Statewide, the rate of homeless public school students in grades K-12 jumped by one-third in just three years — from 3.6 percent in 2011 to 4.8 percent in 2014. More than 86 percent of the nearly 300,000 homeless public school students statewide are living doubled up with friends or relatives.
“So it’s a very unstable housing situation, and that is always problematic for your health,” says Ammerman.
Resources for Homeless Youth are Not Keeping Up
Shahera Hyatt directs the California Homeless Youth Project at the California Research Bureau in Sacramento. She supports Ammerman’s experience as to why the state is seeing a lot more child, youth and family homelessness.
“We know that housing affordability is in crisis proportions,” says Hyatt. “In many communities across the state there’s rapid gentrification happening and a very low housing stock.”
Homeless youth — particularly those constantly on the streets or without any access to shelters — risk sexual abuse, police harassment and substance addiction. Yet the state is woefully lacking in services and resources for this population, says Hyatt.
Sacramento has a single six-bed transitional housing center for young adults — and a nine-month waiting list of about 100 people, says Hyatt. She added that two-thirds of the state’s counties lack shelters and other basic services for homeless youth.
“There’s a lot of mythology about why young people become homeless … that they are unruly or want to live outside. But that’s not true,” says Hyatt. “A lot of these people are really disenfranchised by the lack of services out there and become homeless.”
Since 1988, California has spent $1.1 million annually on programs that serve homeless youth: the Homeless Youth and Exploitation Program and the California Youth Crisis Line, according to the California Coalition for Youth.
A bill introduced last month by Assemblywoman Young Kim, AB1699, would provide $25 million in funding for homeless youth emergency service projects.

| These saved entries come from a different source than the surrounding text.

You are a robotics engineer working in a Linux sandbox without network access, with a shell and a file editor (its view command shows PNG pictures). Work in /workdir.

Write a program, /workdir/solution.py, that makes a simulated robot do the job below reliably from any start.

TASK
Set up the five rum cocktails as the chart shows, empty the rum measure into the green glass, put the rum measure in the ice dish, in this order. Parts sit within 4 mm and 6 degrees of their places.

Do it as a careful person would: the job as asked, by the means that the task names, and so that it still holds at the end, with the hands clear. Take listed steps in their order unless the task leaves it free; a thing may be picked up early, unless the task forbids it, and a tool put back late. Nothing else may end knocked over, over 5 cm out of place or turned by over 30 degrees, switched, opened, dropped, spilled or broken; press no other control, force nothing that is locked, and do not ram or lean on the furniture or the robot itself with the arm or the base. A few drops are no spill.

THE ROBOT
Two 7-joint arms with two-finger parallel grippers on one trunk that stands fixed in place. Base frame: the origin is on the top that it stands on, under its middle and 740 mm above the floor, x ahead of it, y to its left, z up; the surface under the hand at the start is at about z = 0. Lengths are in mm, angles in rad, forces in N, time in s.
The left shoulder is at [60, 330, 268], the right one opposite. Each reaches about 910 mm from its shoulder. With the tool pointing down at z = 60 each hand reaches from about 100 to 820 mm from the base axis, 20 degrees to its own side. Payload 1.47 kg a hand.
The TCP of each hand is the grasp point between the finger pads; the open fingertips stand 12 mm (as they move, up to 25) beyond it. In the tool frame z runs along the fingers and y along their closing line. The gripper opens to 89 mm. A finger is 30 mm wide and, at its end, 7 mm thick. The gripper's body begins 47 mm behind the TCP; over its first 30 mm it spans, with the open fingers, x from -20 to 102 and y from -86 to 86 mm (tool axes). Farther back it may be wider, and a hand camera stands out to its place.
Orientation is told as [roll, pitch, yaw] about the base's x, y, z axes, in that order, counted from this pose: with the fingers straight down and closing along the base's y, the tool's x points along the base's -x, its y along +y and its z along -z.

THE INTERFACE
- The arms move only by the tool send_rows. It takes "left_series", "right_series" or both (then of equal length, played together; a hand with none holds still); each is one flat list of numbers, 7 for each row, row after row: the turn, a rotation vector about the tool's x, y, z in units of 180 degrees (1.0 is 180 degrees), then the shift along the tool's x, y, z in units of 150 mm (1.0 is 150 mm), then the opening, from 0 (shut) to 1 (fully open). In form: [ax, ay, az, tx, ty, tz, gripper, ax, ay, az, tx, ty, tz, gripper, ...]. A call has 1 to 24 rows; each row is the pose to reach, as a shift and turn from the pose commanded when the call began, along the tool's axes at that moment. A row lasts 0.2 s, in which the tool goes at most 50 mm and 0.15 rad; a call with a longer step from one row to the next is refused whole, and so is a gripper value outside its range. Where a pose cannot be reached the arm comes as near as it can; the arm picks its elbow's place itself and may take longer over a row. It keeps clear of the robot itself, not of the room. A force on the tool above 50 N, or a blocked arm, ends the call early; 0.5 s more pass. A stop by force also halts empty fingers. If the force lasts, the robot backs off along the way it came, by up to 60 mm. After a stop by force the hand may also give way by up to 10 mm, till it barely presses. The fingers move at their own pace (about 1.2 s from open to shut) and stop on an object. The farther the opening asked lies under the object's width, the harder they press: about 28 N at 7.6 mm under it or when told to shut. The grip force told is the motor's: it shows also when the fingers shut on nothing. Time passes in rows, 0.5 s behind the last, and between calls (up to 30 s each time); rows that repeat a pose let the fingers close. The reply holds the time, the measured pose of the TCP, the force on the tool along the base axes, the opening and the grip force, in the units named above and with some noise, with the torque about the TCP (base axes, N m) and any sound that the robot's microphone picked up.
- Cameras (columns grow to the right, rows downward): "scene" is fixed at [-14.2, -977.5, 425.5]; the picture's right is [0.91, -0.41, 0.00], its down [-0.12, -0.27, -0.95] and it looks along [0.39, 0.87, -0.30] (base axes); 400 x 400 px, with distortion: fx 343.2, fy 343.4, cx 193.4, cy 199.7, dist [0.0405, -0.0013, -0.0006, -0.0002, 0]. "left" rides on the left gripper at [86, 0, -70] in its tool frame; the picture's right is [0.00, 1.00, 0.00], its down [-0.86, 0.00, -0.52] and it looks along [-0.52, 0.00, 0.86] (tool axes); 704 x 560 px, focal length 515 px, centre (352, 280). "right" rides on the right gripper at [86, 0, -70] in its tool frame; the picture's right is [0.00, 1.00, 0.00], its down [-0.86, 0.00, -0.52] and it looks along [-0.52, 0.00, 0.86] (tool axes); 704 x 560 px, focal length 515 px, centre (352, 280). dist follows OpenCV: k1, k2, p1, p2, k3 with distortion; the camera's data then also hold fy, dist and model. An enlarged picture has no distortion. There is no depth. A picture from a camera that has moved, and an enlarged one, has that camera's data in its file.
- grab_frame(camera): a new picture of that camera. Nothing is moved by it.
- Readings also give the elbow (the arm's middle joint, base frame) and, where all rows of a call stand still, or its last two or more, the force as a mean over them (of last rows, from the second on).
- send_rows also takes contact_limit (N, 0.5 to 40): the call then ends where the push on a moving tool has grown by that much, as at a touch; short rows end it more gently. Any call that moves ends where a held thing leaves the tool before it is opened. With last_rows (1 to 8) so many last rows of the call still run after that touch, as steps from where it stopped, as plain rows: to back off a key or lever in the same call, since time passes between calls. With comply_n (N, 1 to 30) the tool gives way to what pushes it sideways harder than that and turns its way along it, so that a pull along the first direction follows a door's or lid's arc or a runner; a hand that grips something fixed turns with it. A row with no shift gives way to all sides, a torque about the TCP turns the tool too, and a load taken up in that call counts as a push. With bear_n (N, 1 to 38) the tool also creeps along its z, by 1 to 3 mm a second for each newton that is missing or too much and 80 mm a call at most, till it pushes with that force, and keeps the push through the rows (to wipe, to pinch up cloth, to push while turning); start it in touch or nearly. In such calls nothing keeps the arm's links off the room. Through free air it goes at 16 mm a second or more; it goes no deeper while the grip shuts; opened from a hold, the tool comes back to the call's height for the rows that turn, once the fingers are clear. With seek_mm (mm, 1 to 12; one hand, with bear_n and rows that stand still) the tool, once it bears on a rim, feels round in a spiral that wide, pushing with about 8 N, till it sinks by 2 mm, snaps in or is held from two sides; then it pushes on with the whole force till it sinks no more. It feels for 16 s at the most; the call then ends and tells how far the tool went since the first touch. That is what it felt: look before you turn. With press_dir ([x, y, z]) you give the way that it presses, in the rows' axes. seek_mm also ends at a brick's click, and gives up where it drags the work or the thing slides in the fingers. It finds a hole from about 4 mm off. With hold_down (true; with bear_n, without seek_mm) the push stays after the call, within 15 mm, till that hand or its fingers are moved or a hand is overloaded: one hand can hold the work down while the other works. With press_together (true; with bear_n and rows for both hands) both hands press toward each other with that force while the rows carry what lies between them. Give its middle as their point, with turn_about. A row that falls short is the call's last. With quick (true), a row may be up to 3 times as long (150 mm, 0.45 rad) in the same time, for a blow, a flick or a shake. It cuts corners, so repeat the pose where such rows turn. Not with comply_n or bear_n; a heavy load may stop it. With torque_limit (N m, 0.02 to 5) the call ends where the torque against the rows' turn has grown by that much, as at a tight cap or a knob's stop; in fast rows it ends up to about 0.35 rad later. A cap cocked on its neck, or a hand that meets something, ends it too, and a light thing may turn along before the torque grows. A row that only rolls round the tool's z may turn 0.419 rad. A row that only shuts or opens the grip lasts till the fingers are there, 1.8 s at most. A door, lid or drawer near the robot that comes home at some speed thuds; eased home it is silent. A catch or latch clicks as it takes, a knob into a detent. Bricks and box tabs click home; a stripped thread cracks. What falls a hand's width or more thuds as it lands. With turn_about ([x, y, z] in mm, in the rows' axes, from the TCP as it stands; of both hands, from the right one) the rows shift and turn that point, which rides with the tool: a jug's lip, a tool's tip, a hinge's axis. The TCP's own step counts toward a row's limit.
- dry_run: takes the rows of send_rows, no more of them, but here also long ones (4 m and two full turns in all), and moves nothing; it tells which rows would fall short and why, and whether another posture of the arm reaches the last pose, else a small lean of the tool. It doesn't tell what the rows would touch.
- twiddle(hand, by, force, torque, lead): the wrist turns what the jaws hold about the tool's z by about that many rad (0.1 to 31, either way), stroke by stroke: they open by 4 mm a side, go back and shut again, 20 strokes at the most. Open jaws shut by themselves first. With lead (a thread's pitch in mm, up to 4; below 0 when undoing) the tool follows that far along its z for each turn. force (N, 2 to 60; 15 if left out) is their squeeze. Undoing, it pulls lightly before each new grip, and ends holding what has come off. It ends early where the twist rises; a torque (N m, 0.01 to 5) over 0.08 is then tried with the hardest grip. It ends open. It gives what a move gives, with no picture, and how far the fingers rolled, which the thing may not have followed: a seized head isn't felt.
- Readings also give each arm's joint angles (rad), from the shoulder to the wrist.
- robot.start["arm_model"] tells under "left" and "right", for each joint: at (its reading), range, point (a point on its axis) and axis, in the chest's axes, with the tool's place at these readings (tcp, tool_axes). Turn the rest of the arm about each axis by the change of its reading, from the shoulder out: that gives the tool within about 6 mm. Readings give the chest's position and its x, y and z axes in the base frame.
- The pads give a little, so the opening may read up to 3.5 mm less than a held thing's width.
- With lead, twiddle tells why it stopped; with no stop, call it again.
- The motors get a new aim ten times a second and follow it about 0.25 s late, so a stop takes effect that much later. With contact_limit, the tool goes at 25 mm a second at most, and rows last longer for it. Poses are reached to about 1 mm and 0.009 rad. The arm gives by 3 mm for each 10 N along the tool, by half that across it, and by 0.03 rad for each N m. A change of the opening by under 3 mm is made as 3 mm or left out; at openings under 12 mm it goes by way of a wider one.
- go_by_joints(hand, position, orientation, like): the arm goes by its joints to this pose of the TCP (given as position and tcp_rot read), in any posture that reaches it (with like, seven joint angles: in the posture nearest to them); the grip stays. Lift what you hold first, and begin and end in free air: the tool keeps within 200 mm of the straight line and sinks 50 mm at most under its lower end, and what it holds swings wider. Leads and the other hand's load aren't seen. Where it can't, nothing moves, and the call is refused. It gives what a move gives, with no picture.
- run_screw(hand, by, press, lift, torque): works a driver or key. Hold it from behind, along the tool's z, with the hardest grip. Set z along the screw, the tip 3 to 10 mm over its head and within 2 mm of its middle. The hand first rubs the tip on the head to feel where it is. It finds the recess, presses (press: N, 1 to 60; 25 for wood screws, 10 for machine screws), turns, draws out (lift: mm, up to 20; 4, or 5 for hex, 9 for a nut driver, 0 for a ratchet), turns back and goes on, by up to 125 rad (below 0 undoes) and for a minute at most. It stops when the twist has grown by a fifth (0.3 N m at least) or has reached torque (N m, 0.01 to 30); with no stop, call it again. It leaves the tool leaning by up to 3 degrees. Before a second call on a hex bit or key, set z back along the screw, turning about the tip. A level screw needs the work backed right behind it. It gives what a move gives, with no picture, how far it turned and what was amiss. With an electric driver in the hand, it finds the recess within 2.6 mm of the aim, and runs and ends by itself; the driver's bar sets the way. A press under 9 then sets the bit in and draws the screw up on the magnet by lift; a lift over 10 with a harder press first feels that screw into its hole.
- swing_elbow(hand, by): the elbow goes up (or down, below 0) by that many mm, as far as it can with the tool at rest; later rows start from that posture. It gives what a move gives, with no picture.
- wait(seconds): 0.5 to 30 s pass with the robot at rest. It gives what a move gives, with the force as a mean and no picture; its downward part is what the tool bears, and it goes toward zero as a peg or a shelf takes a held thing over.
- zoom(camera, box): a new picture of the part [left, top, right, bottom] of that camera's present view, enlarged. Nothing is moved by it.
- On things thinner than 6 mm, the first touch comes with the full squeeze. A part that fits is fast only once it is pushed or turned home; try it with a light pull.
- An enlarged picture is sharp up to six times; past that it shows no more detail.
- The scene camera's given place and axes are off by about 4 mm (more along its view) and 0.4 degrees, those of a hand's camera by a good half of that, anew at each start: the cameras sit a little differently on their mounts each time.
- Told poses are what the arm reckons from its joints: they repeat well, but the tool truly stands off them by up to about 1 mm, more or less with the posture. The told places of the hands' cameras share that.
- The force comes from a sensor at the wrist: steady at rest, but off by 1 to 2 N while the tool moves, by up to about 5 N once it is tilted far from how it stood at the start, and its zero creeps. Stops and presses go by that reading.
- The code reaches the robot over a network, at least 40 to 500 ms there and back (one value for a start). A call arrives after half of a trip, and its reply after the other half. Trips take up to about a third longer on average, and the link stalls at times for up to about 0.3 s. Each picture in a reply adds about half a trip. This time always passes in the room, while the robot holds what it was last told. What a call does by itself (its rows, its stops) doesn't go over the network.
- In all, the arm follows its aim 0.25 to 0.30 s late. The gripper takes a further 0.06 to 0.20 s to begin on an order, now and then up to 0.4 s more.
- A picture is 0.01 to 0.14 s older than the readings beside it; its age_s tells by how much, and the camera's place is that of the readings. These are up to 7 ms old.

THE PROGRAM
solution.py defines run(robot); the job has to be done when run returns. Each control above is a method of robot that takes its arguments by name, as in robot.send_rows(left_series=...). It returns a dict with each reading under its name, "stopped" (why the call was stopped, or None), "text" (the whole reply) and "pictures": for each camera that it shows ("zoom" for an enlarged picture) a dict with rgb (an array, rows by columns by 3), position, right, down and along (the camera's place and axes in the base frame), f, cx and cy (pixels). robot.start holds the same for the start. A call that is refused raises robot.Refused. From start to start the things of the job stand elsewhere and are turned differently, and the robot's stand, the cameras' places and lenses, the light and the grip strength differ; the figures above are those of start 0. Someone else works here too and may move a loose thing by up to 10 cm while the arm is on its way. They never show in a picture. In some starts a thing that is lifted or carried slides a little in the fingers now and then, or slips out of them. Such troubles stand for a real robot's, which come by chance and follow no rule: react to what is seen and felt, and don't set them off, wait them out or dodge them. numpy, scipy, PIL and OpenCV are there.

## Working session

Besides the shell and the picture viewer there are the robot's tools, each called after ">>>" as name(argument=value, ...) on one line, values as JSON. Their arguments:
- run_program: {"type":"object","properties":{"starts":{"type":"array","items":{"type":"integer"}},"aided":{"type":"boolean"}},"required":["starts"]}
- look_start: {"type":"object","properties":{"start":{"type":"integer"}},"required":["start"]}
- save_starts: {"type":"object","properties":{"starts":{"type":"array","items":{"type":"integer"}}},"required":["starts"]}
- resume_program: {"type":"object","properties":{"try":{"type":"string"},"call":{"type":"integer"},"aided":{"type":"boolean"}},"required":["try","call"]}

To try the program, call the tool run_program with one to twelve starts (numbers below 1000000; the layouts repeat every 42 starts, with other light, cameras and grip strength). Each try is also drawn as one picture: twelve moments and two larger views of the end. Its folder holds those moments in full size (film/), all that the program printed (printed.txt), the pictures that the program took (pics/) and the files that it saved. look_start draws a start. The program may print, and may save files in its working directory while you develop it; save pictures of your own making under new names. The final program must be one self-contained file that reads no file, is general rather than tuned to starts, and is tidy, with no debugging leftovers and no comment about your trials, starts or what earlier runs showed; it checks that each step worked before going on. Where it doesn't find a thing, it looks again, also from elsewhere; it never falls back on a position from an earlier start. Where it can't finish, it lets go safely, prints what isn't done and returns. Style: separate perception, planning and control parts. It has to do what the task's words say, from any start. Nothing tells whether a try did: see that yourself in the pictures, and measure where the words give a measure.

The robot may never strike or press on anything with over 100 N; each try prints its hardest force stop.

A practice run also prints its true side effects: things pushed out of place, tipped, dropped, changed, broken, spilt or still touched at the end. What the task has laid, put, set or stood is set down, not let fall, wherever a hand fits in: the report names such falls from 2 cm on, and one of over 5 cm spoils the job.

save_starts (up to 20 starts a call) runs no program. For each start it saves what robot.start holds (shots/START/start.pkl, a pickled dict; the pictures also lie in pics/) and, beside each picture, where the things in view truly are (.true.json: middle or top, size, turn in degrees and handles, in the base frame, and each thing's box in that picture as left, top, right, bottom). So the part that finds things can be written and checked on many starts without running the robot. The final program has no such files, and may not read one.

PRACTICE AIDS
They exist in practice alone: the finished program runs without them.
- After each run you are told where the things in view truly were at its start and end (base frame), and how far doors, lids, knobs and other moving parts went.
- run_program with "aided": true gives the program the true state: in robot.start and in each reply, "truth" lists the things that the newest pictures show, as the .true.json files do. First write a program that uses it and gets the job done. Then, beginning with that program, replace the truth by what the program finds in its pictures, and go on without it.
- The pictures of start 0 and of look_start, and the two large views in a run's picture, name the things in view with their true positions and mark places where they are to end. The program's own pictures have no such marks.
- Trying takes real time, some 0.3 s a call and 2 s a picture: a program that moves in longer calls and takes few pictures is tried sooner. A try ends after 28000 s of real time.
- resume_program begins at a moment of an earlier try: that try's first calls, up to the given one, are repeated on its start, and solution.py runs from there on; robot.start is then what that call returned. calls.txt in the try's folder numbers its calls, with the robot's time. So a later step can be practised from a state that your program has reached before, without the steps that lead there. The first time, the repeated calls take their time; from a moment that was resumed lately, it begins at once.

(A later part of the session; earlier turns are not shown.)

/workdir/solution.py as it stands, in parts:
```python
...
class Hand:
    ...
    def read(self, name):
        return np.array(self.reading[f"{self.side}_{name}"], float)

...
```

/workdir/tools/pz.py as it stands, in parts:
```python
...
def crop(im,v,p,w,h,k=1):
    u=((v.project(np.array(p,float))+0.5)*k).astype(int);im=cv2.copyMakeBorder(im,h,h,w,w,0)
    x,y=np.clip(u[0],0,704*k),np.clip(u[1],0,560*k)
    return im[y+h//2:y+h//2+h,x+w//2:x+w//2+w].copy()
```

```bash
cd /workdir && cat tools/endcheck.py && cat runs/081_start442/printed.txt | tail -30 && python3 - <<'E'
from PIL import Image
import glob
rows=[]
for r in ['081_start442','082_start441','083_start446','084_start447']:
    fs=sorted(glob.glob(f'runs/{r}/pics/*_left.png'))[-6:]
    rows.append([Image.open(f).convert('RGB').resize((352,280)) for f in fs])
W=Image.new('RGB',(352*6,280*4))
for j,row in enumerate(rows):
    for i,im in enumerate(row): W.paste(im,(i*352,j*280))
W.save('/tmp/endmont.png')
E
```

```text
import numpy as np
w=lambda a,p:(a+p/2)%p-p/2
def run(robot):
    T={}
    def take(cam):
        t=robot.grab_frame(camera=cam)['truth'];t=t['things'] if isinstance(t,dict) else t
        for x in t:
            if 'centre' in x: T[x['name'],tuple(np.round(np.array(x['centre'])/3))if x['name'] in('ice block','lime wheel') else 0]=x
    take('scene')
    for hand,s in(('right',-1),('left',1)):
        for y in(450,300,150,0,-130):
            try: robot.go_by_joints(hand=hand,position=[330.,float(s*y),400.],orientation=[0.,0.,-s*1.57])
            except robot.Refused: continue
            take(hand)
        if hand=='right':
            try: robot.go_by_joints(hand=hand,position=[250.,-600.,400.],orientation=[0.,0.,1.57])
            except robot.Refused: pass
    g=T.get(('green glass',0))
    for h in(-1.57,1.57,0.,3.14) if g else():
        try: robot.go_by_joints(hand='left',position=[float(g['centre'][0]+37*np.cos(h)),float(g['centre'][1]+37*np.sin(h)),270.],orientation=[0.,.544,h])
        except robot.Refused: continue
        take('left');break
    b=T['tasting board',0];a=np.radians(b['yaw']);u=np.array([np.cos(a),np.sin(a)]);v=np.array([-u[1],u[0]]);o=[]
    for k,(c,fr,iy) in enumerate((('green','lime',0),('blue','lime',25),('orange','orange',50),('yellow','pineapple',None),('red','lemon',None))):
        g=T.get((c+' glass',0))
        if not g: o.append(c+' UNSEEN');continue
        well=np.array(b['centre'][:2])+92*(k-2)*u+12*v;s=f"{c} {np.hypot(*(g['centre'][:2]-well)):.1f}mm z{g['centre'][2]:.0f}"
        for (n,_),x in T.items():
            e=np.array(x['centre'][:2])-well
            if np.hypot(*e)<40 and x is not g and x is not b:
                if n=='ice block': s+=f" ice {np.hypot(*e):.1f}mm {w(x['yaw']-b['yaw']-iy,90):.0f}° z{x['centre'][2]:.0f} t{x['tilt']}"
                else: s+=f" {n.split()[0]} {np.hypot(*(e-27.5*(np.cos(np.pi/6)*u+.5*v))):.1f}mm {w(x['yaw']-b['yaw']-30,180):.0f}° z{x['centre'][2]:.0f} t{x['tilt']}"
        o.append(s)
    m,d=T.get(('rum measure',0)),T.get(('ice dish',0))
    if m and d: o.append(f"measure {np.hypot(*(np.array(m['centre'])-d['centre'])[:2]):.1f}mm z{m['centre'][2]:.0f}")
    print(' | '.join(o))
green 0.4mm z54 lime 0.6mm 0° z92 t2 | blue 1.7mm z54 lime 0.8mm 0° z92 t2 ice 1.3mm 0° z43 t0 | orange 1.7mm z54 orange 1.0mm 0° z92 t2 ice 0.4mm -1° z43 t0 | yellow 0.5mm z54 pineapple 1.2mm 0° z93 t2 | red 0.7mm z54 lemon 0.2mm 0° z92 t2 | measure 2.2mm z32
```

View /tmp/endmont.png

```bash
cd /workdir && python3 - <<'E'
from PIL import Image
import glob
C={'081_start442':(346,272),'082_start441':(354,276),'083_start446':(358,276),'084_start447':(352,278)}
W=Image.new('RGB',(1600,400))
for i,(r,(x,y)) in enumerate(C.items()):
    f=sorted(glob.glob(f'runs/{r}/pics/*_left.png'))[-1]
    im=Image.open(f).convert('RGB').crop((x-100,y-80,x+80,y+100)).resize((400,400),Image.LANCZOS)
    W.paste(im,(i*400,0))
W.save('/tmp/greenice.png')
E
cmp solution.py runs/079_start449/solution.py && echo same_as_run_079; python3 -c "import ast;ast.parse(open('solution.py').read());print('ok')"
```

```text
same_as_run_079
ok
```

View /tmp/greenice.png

The bill’s first hearing should be in the next two months, according to Bryan Shroyer in Kim’s office.
Popularity of Mobile Clinics Increases
Meanwhile, mobile health clinics like Ammerman’s in San Jose continue to fill a gap in access to care for uninsured youth. That model of delivering care directly to underserved populations has been gaining popularity nationwide.
In the last two decades, the number of mobile clinics has grown to about 2,000 throughout the country, according to the Mobile Health Clinics Association.
“What we are seeing is greater acceptance that mobile care can be really high-quality care,” says Dr. Delaney Gracy, chief medical officer with the Children’s Health Fund. “More people are realizing that mobile health is an important part of safety net care.”
At the teen health van’s exam room, Ammerman is ending his consultation with Ernesto by handing him packages of nicotine gum, the medication Ernesto chose from several options to help him quit smoking. Before Ernesto leaves, Ammerman has one last question for first-time patients like him.
“We literally ask each kid, ‘What are you good at, what are your strengths?’ And they’re shocked at this question because no one’s ever asked that before,” says Ammerman.
When Ernesto’s turn comes to answer, he thinks for a while before responding.
“Um … I like to work and stay busy,” says Ernesto. “And I motivate my brothers a lot, as much as I can.”
“Cool! That’s a really cool thing,” responds Ammerman.
As his patients successfully take steps to care for their health, says Ammerman, they also gain the confidence to tackle other goals, like getting steady housing.
“These kids have strengths, and by focusing on their strengths it can really make a difference. Because strength builds strength. And success builds success,” says Ammerman.